从给定长度生成所有可能的字符串

Question

I would like to be able to generate all possible strings from a given length, and I frankly don't know how to code that. So for further explanation, I and a friend would like to demonstrate some basic hacking techniques, so bruteforcing comes up. Of course, he will be my victim, no illegal thing there.

However, the only thing he told me is that his PW will be 4-char-long, but I'm pretty sure his PW won't be in any dictionnary, that would be toi easy.

So I came up with the idea of generating EVERY 4-char-long-string possible, containing az characters (no caps).

Would someone have a lead to follow to code such an algorithm ? I don't really bother with performances, if it takes 1 night to generate all PW, that's no problem.

Don't forget, that's only on demonstration purposes.

Answer 1

You can do it just how you'd do it with numbers. Start with aaaa. Then increment the 'least significant' part, so aaab. Keep going until you get to aaaz. Then increment to aaba. Repeat until you get to zzzz.

So all you need to do is implement is

String getNext(String current)

To expand on this; It possibly isnt the quickest way of doing things, but it is the simplest to get right.
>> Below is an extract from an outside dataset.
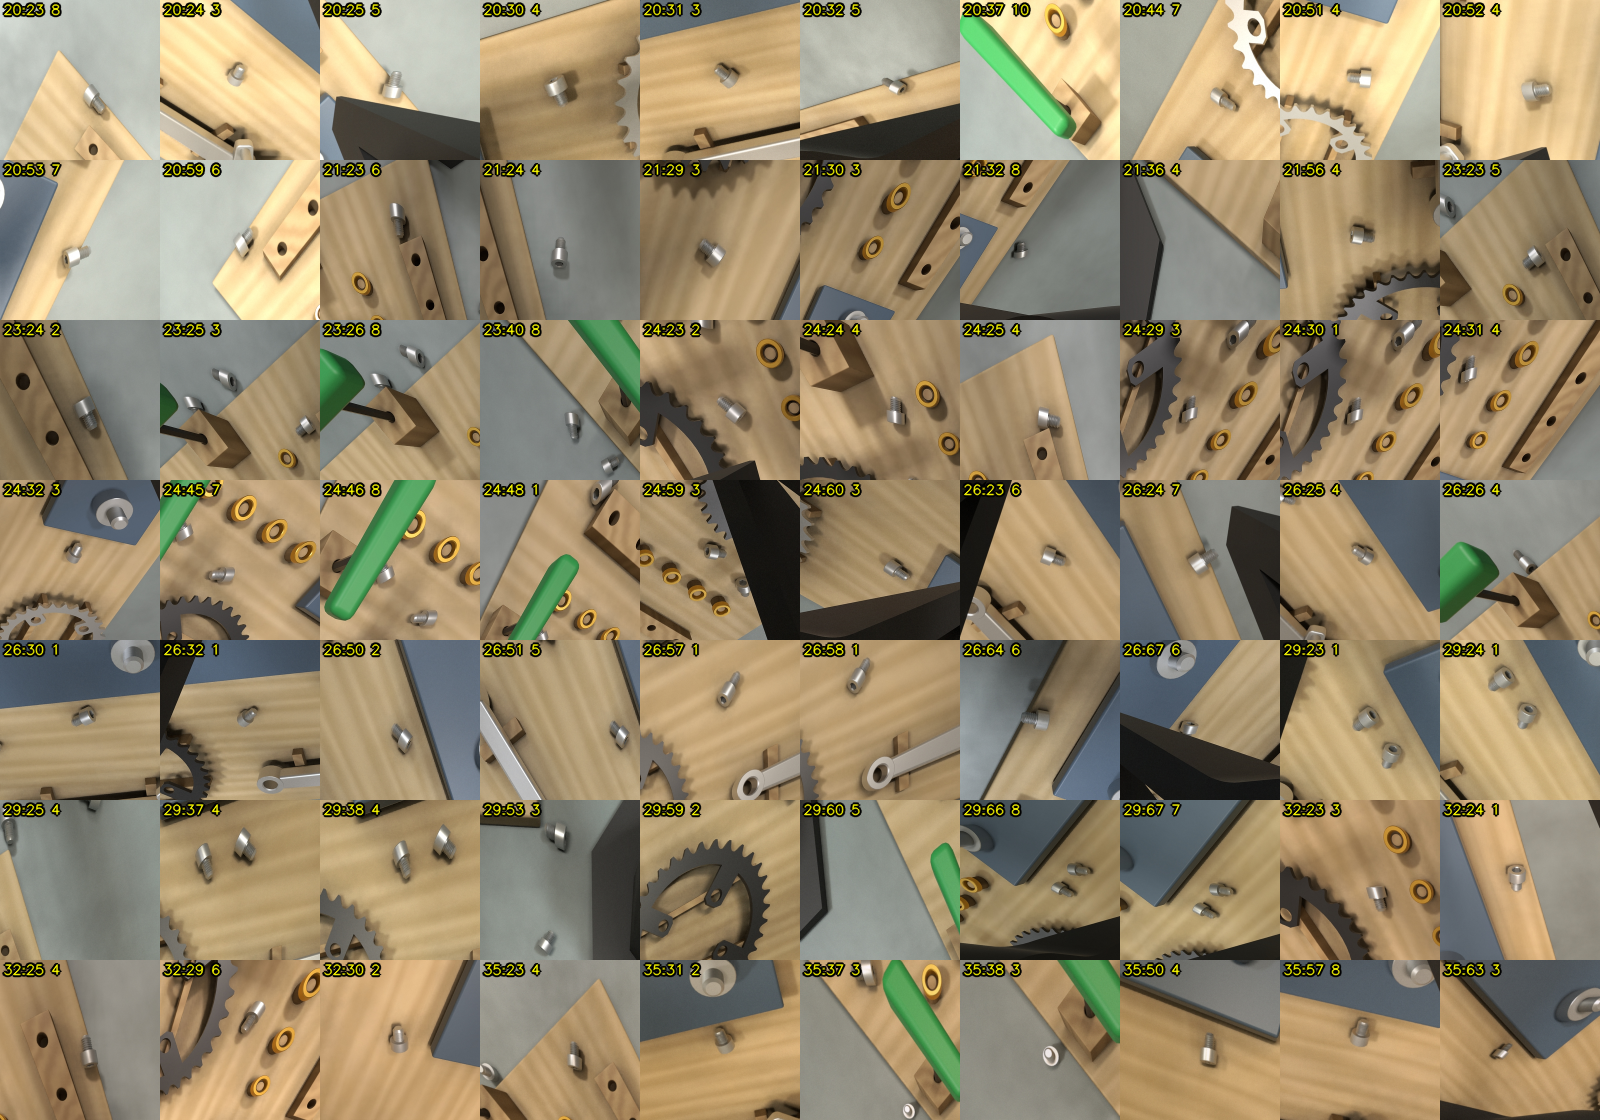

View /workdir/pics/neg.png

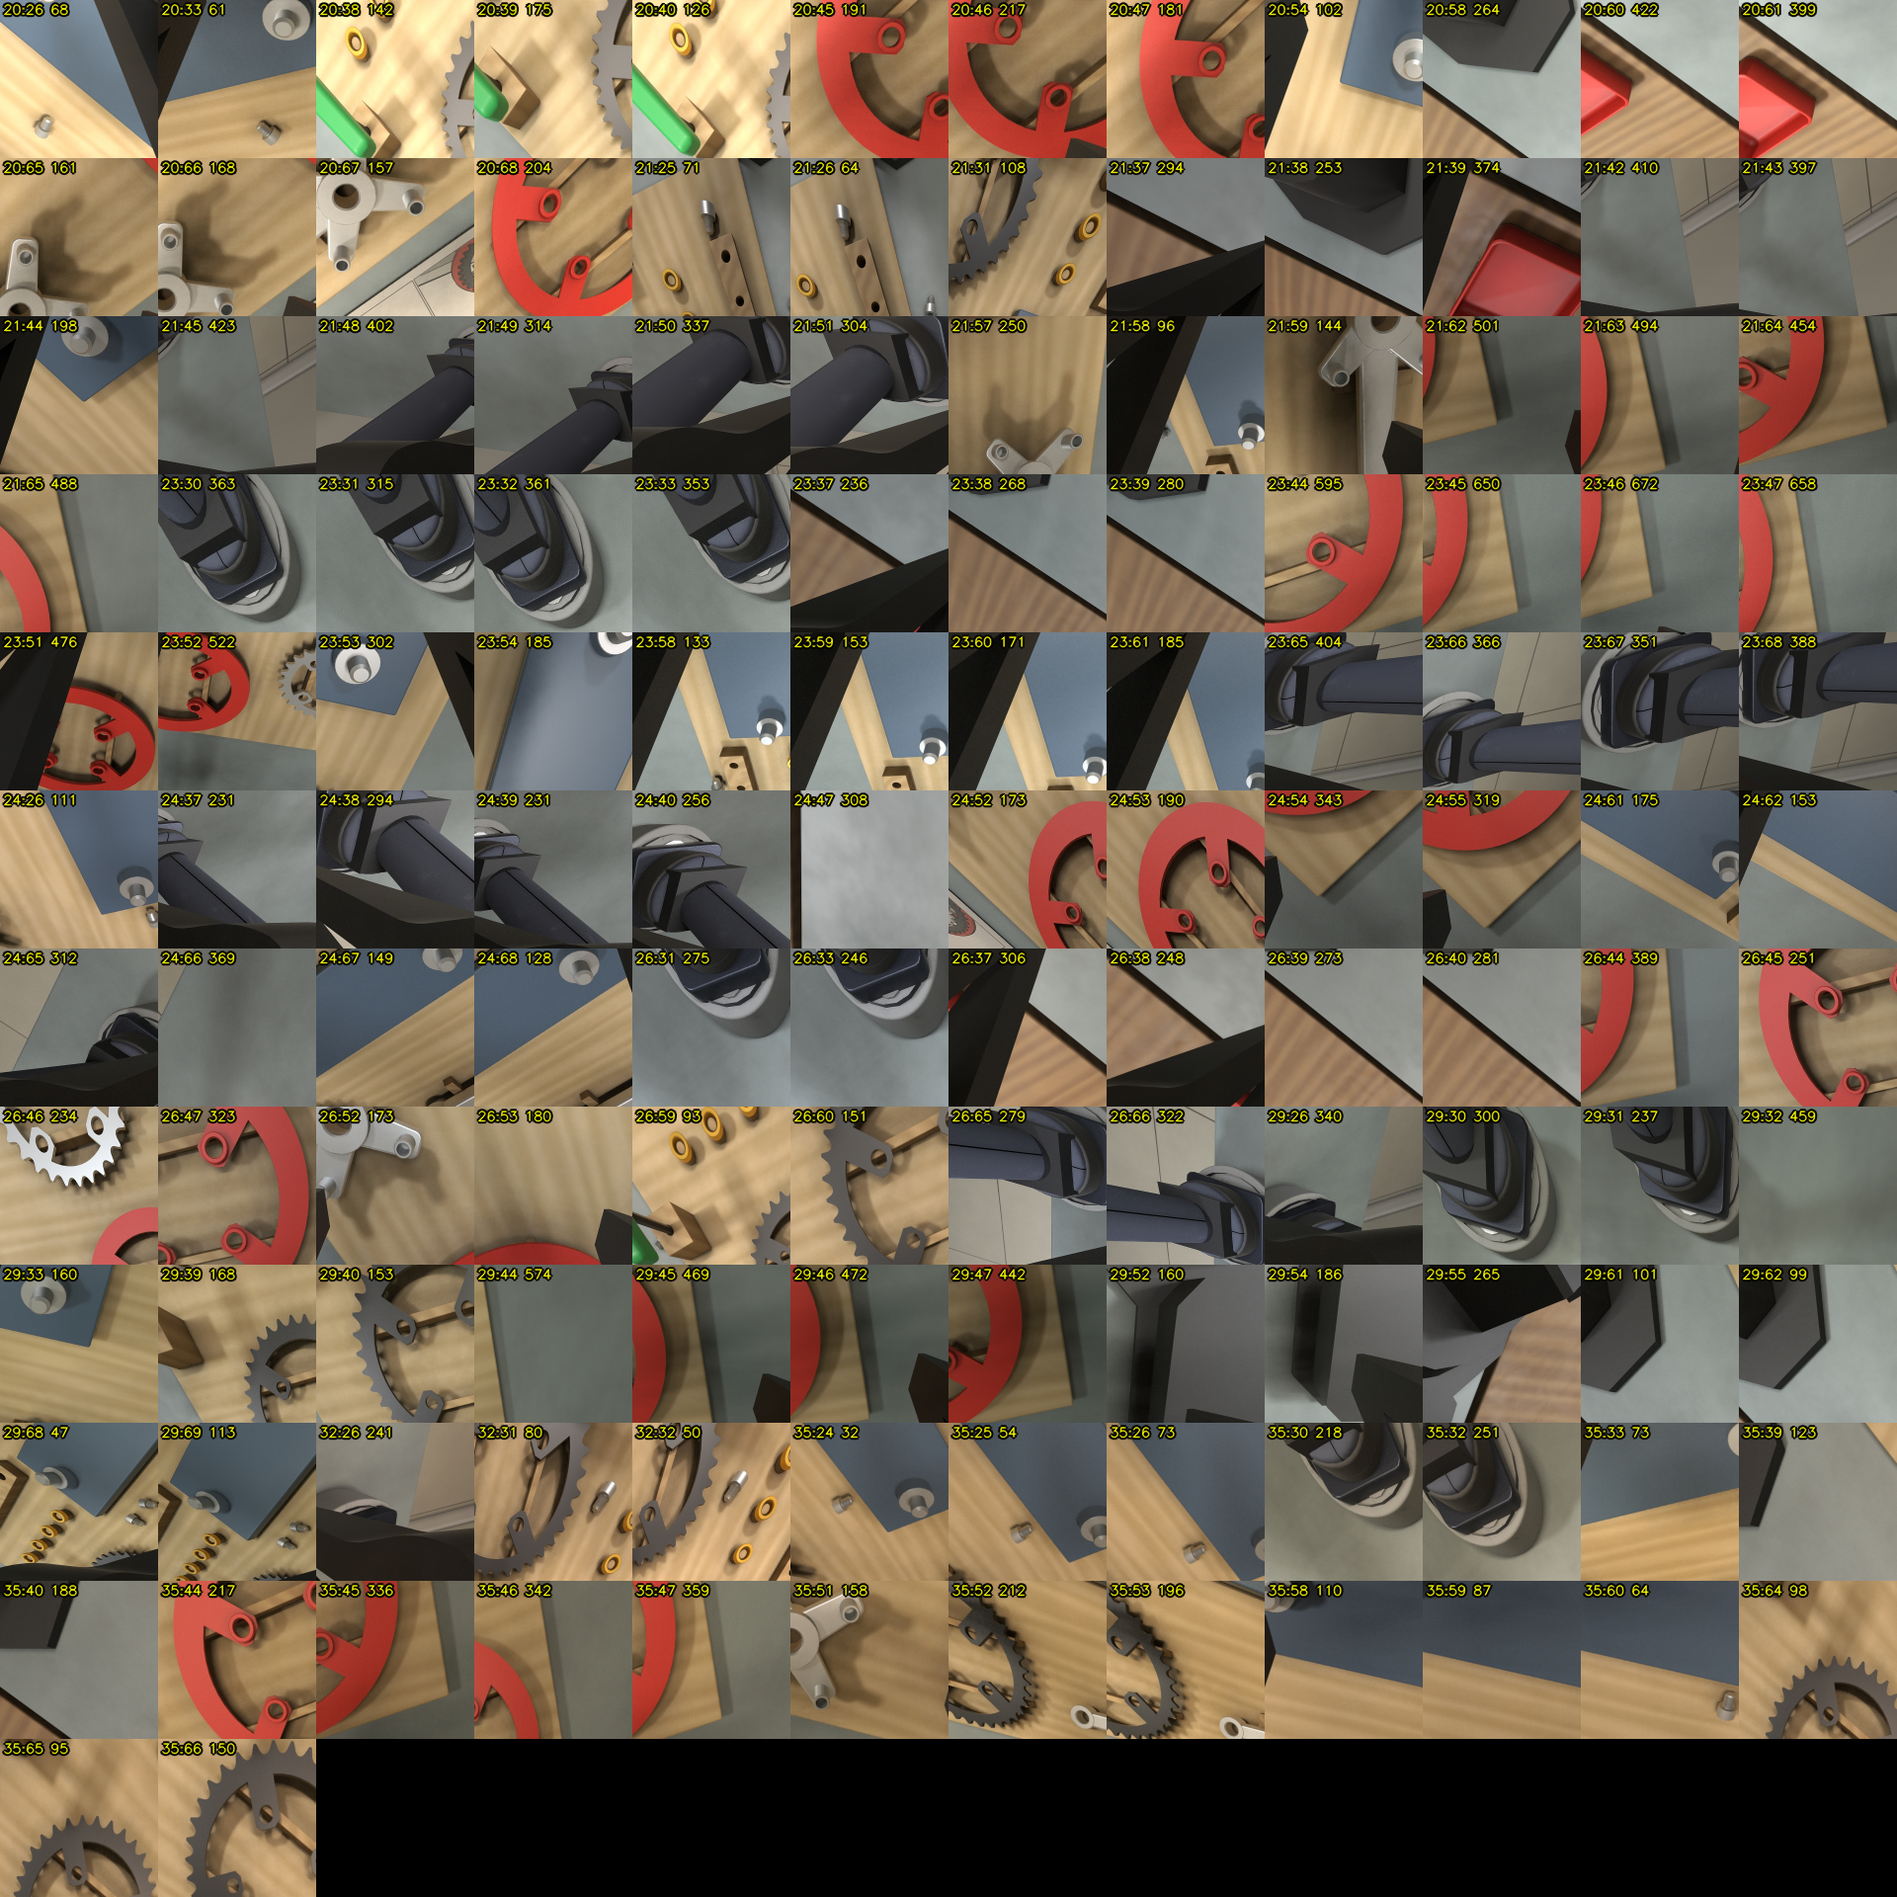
As the old adage goes - 'first make it right, then make it fast'. Getting a working implementation that passes all your tests (you do have tests, right?) is what you do first. You then rewrite it to make it fast, using your tests as reassurance you're not breaking the core functionality.

Answer 2

The absolutely simplest way is to use four nested loops:

char[] pw = new char[4];
for (pw[0] = 'a' ; pw[0] <= 'z' ; pw[0]++)
    for (pw[1] = 'a' ; pw[1] <= 'z' ; pw[1]++)
        for (pw[2] = 'a' ; pw[2] <= 'z' ; pw[2]++)
            for (pw[3] = 'a' ; pw[3] <= 'z' ; pw[3]++)
                System.out.println(new String(pw));

This does not scale well, because adding extra characters requires adding a level of nesting. Recursive approach is more flexible, but it is harder to understand:

void findPwd(char[] pw, int pos) {
    if (pos < 0) {
        System.out.println(new String(pwd));
        return;
    }
    for (pw[pos] = 'a' ; pw[pos] <= 'z' ; pw[pos]++)
        findPwd(pw, pos-1);
}

Call recursive method like this:

char[] pw = new char[4];
findPwd(pw, 3);

Answer 3

private static void printAllStringsOfLength(int len) {
    char[] guess = new char[len];
    Arrays.fill(guess, 'a');

    do {
        System.out.println("Current guess:  " + new String(guess));
        int incrementIndex = guess.length - 1;
        while (incrementIndex >= 0) {
            guess[incrementIndex]++;
            if (guess[incrementIndex] > 'z') {
                if (incrementIndex > 0) {
                    guess[incrementIndex] = 'a';
                }
                incrementIndex--;
            }
            else {
                break;
            }
        }

    } while (guess[0] <= 'z');
}

Answer 4

public class GenerateCombinations {

    public static void main(String[] args) {
        List<Character> characters = new ArrayList<Character>();
        for (char c = 'a'; c <= 'z'; c++) {
            characters.add(c);
        }
        List<String> allStrings = new ArrayList<String>();
        for (Character c : characters) {
            for (Character d : characters) {
                for (Character e : characters) {
                    for (Character f : characters) {
                        String s = "" + c + d + e + f;
                        allStrings.add(s);
                    }
                }
            }
        }
        System.out.println(allStrings.size()); // 456 976 combinations
    }
}

Answer 5

This is something you can do recursively.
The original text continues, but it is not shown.